VLVL(7) - Rex Vs Weed
David Morris
davidm at hrihci.com
Mon Jan 11 15:06:54 CST 1999
With Rex and Weed we are shown the ideologue Vs the pragmatist in their
Philosophies of Revolution. The "Children" ask Weed...:
(229.5) "Weed, how about picking up the gun? We know it's supposed to be
wrong, but we don't know why."
Once He would have proclaimed, "Because in this country nobody gives a
shit about human life [...] [A]ttack what matters more than life to the
regime [...] their money and their property." But these days he was
saying, "[...] because if you pick up a rifle, the Man picks up a machine
gun."
Both answers are pragmatic. The first is optimistic, assuming the
possibility of progress against the "regime." The second acknowledges the
futility of beating the man at his own game of power via the gun, thus
leaving only two options for action: subjugation or flight (as the
alternative to "fight").
Rex, on the other hand, is the ideologue, with the "fight" option
consciously moving progressively toward self-martyrdom:
(129.31) Rex himself saw the Revolution as a kind of progressive
abstinence [...] with the looming promise always of jail and the final
forms of abstinence from any life at all free of pain.

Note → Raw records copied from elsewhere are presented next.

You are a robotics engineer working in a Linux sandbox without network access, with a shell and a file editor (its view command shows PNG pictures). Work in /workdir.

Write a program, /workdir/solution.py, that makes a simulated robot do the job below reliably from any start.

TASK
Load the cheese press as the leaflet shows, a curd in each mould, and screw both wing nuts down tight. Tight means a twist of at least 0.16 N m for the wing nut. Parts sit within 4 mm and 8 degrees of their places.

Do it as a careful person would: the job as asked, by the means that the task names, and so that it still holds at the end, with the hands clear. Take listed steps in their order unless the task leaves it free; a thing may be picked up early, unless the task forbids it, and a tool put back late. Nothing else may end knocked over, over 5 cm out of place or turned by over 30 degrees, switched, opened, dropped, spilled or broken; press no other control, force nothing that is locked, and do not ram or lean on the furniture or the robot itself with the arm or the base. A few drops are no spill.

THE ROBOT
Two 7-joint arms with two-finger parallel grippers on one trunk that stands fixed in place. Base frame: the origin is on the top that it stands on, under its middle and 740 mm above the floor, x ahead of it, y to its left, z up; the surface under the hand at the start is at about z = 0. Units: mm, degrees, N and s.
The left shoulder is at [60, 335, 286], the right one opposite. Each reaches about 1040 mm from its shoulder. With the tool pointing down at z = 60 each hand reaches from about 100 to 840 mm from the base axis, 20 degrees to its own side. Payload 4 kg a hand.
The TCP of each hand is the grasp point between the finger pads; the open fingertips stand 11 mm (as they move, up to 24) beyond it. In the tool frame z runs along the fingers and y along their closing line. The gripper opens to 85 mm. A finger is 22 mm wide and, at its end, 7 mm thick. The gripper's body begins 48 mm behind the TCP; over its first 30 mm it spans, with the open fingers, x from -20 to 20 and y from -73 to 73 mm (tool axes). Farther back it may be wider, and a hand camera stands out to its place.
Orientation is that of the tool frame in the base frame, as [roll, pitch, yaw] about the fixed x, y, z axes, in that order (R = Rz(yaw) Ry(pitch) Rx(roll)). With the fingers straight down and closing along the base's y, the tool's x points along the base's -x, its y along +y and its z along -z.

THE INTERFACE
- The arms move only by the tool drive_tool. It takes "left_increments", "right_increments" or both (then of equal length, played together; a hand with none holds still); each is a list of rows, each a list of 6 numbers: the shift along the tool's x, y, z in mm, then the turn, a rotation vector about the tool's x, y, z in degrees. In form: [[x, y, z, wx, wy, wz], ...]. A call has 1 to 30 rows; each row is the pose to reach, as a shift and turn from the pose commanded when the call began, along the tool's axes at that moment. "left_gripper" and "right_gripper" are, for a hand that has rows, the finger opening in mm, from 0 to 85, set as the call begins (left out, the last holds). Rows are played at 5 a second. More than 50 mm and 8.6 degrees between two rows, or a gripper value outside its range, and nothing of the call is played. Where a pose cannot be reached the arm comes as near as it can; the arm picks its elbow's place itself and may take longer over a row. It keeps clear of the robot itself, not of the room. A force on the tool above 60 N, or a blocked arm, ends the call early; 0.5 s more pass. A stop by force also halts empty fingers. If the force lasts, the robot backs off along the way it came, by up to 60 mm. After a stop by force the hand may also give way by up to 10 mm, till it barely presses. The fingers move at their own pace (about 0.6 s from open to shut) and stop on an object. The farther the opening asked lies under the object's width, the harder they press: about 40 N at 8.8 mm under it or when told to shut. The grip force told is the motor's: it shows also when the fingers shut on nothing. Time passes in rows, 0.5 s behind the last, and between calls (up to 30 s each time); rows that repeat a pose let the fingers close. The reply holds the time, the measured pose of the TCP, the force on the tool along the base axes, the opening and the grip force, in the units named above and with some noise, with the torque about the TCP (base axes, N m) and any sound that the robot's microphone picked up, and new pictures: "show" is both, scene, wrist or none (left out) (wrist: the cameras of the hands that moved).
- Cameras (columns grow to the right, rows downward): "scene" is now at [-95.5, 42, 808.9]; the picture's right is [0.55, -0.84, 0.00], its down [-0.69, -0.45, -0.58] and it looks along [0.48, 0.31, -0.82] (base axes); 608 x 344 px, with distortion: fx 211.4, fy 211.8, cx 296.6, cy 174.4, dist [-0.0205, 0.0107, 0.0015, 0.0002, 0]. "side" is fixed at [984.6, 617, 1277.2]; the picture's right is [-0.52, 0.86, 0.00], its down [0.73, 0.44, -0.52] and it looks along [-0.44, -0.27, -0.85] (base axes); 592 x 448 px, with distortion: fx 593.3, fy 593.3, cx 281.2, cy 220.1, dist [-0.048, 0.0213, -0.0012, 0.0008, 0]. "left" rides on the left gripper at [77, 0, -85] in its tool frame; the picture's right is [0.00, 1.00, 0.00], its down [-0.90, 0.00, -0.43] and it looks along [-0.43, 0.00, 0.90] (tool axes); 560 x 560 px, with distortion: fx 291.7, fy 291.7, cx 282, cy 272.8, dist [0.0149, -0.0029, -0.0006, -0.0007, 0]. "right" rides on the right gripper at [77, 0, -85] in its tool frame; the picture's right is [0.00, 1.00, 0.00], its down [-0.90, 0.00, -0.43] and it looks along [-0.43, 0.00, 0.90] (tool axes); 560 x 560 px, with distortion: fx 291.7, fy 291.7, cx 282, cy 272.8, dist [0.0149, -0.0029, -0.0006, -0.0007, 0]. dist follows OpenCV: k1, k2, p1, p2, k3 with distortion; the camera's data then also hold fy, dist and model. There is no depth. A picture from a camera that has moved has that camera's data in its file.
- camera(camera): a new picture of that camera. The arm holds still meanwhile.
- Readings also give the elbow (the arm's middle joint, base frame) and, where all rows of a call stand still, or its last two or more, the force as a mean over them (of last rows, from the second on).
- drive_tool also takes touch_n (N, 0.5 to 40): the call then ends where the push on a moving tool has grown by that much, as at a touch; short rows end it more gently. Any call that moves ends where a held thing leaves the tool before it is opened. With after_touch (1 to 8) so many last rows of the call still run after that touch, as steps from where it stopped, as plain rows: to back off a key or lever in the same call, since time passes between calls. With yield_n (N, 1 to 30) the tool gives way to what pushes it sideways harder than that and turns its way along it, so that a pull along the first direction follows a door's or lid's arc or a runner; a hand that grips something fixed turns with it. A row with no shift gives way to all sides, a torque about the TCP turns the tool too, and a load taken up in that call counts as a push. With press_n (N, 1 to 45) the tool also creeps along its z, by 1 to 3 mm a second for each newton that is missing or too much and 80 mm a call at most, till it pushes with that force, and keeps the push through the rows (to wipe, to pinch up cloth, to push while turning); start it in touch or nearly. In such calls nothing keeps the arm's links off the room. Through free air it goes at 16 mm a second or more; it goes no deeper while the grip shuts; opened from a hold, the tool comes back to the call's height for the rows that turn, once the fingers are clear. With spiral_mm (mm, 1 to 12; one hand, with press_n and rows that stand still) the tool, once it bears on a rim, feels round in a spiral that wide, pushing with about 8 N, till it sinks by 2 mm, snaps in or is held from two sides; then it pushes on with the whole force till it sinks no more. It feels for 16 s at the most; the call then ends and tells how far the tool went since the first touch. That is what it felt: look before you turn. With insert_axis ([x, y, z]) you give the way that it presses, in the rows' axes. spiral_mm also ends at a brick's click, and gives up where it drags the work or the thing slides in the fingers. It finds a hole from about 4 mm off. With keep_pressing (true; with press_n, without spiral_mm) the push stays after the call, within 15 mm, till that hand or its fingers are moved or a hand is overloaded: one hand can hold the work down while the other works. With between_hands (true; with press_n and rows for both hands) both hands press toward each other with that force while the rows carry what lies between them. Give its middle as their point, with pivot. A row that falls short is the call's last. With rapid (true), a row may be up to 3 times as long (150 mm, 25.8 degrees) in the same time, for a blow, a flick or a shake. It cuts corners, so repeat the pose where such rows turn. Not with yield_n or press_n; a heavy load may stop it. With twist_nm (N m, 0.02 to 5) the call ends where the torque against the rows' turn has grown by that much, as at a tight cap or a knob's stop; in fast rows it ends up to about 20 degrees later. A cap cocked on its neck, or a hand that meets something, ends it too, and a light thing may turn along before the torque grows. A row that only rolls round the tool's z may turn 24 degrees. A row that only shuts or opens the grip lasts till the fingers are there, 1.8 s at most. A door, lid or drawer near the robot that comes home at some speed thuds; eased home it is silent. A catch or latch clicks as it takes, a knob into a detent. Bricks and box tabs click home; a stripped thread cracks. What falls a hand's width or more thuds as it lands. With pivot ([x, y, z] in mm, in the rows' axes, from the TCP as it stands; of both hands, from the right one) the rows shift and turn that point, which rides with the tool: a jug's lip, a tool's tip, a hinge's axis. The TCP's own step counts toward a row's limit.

Throughout these pages the phrases "these days" is used to contrast the
virgin days of the Revolution to the now reality-striking present and the
unpromising future. Both the ideologue and the pragmatist's views are
"Kind of pessimistic?" as Weed was to describe Rex. The cause of this
pessimism being the looming Giant of the State and all its resources of
Oppression.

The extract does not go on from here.